「脱北は想像以上に過酷だった」ビヨンド・ユートピア 脱北 ばとーさんの映画レビュー(感想・評価)
脱北は想像以上に過酷だった
韓国映画を観ていると、南北問題、脱北(者)というキーワードは出てこない作品のほうが少ないかな。脱北については38度線を北から南に暗視の目をかいくぐって超えてくるか、単純に鴨緑江を渡河して中国側に抜けてきて終わりという安易なイメージだったが、現実はそんなもんじゃないということを認識させてくれたドキュメンタリー。
中国側は無事に抜けても発見されれば強制送還されて収容所送り。

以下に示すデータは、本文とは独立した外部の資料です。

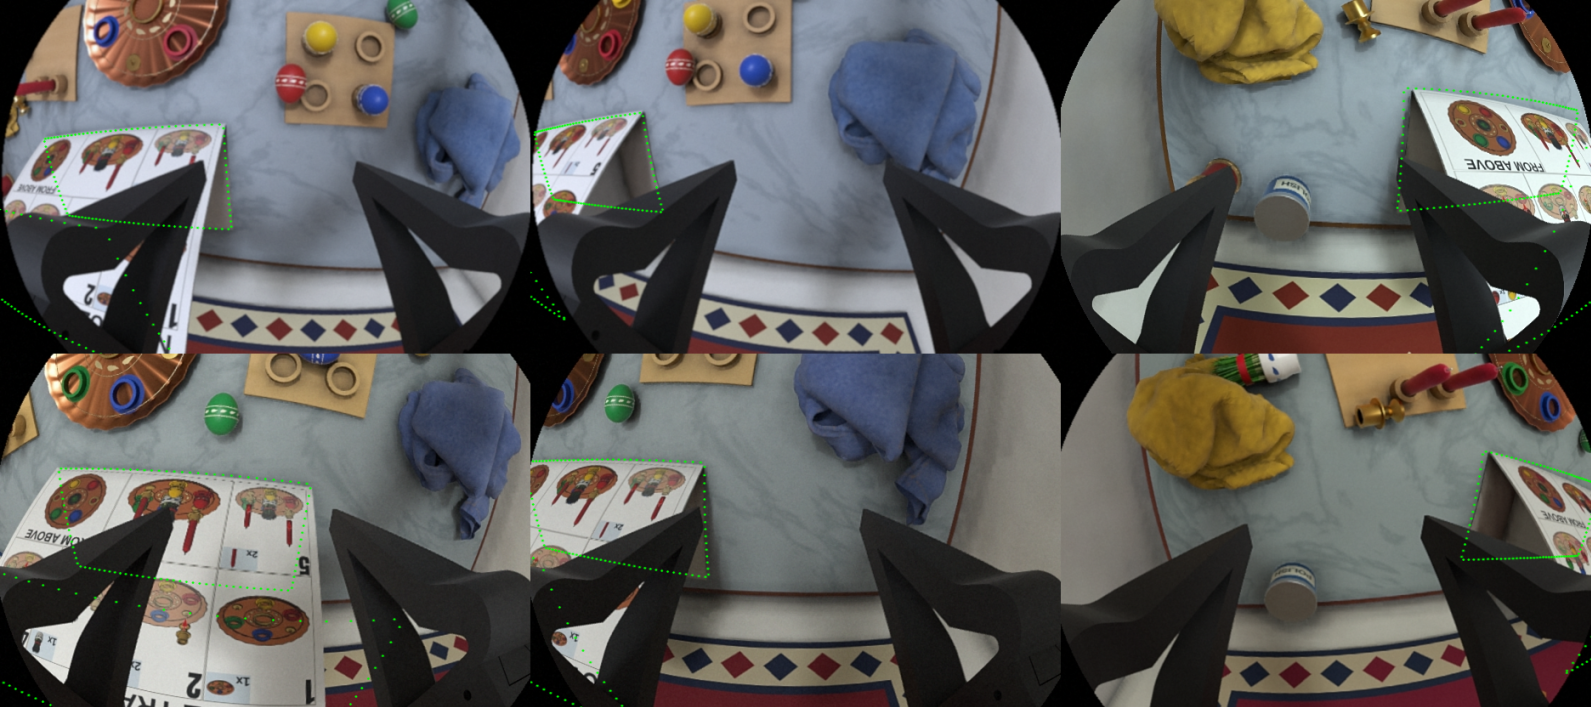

これを避けるには中国からさらにベトナム、ラオスを経由してタイに入国して(わざと逮捕されて)韓国大使館に送られてようやく亡命が成立する。途中はクルマ移動が多くセーフハウスも準備されているが、道なき山岳地帯を徒歩で踏破するようなシチュエーションもあり、肉亭的にも精神的にもストレスフルな日々が続く。
もちろん映画で紹介されたようなルート以外にも様々な脱北ルートが存在するのでしょうが、いずれも一筋縄ではないのでしょう。
下世話な話だが、脱北ルートのすべてを専門のブローカーにまかせることになり、おそらく脱北者は経済的にその費用を払うのは困難で、この映画の牧師が属するような脱北支援団体が負担しているのだろうけどそのへんのおカネの話も少し知りたかった(一箇所出てくるが全体のコストか、その限定的ルートの費用かはわからず)
無事脱北した家族の子供とばーちゃんが、北朝鮮について感想を聞かれ、金正恩マンセー
のコメントをするのが、まあ当然とはいえ怖いな。日本も政治の暴走を放置するとこうなるよね。自戒。